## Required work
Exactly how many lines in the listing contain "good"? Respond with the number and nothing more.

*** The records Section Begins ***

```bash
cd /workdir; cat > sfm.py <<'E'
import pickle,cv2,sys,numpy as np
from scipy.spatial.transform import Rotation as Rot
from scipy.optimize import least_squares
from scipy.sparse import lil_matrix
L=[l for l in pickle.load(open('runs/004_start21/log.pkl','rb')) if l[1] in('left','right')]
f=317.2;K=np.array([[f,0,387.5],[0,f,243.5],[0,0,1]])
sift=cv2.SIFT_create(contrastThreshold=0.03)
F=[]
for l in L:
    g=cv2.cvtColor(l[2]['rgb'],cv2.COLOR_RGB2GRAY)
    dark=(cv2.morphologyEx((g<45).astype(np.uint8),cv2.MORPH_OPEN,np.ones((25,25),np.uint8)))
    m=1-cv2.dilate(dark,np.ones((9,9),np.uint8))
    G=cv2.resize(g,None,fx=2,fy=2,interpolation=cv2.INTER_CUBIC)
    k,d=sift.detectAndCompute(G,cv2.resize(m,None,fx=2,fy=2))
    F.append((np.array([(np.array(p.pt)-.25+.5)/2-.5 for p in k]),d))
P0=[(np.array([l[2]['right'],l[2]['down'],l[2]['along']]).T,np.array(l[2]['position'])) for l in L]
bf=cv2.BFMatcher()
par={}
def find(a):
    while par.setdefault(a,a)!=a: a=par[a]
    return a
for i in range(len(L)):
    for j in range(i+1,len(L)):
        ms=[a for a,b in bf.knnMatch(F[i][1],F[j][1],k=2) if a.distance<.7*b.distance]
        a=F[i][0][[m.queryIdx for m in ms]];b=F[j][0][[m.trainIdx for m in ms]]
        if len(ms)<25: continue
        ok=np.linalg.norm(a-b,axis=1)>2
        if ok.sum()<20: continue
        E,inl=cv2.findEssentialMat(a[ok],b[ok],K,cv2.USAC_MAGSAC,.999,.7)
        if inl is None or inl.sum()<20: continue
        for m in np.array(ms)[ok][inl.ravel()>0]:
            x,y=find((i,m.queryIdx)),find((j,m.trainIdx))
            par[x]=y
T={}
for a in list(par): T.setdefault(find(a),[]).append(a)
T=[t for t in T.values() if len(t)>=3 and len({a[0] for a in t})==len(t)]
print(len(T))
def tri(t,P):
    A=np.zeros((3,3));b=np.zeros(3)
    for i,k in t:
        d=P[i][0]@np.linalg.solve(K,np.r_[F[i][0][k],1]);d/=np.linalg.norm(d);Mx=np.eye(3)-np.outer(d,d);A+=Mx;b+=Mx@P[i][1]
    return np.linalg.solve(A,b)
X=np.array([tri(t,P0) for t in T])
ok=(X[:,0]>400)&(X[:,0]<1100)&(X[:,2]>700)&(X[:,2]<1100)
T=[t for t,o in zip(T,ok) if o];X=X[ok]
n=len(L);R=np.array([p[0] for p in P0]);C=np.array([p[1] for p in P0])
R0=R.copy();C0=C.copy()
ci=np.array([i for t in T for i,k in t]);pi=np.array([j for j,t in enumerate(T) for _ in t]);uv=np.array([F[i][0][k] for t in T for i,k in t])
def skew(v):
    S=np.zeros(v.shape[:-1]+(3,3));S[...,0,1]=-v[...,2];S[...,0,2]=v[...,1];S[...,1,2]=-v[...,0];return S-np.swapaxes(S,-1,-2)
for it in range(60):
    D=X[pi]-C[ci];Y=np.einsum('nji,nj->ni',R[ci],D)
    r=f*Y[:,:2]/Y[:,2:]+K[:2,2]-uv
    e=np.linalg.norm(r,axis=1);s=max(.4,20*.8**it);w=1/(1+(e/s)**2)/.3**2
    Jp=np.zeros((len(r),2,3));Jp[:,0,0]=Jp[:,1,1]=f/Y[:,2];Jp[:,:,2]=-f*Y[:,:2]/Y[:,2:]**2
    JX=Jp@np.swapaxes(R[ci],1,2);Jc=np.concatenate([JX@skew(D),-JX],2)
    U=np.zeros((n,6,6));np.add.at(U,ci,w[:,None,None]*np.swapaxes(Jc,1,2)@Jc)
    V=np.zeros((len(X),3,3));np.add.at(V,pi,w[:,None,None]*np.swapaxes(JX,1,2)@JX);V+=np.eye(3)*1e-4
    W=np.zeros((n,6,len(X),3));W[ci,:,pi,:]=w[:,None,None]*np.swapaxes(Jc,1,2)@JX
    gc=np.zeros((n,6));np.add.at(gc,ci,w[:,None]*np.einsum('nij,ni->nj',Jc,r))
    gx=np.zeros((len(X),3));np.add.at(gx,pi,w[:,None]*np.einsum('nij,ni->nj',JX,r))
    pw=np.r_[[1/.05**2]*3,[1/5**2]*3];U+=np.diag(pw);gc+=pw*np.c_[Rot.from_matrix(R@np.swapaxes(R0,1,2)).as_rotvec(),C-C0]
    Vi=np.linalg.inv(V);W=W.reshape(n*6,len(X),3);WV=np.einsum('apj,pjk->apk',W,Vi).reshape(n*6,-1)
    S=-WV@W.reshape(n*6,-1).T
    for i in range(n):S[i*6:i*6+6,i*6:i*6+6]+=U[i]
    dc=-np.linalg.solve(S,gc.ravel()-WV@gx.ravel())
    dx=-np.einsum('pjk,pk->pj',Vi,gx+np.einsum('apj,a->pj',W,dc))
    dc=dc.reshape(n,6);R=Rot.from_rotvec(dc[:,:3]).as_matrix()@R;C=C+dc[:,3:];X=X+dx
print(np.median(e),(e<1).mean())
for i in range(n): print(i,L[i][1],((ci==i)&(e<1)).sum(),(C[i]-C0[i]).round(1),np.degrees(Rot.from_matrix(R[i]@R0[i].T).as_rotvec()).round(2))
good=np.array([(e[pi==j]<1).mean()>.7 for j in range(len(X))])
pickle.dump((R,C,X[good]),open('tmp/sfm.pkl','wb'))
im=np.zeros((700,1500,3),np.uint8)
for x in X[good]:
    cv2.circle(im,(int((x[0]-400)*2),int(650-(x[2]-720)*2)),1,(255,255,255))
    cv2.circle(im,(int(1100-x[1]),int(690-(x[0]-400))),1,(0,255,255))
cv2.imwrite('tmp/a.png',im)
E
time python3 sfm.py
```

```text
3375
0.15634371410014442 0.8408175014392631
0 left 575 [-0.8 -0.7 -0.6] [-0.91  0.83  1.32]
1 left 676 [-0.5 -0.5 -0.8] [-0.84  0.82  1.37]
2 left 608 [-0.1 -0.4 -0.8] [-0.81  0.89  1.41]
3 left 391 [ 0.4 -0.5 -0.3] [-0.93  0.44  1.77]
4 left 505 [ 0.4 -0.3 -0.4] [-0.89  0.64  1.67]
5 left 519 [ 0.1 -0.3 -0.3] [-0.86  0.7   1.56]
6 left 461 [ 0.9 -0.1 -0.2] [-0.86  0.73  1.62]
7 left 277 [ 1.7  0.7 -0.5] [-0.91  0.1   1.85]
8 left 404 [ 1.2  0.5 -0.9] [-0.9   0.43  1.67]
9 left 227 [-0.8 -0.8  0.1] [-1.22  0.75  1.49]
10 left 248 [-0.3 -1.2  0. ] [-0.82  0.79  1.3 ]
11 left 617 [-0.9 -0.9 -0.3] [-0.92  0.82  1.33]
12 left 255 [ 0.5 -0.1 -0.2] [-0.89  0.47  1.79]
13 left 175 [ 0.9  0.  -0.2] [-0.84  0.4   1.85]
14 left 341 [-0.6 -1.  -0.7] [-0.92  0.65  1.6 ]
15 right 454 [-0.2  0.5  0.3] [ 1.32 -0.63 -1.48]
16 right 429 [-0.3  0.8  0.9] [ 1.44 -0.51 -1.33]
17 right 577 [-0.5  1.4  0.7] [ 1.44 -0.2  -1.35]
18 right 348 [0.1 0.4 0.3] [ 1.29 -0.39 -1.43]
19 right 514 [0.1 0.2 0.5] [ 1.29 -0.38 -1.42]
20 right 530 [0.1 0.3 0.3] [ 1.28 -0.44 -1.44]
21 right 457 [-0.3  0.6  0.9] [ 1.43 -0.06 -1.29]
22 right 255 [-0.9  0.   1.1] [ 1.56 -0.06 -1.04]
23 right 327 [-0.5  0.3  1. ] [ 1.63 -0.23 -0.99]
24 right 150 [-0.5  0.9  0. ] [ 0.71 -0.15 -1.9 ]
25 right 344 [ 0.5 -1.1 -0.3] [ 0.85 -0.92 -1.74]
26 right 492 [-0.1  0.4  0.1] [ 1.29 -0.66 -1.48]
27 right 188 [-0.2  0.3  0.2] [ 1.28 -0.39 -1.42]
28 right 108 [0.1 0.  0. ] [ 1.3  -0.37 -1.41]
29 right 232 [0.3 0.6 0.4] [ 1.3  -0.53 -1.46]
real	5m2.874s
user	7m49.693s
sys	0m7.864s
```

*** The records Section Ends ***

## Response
3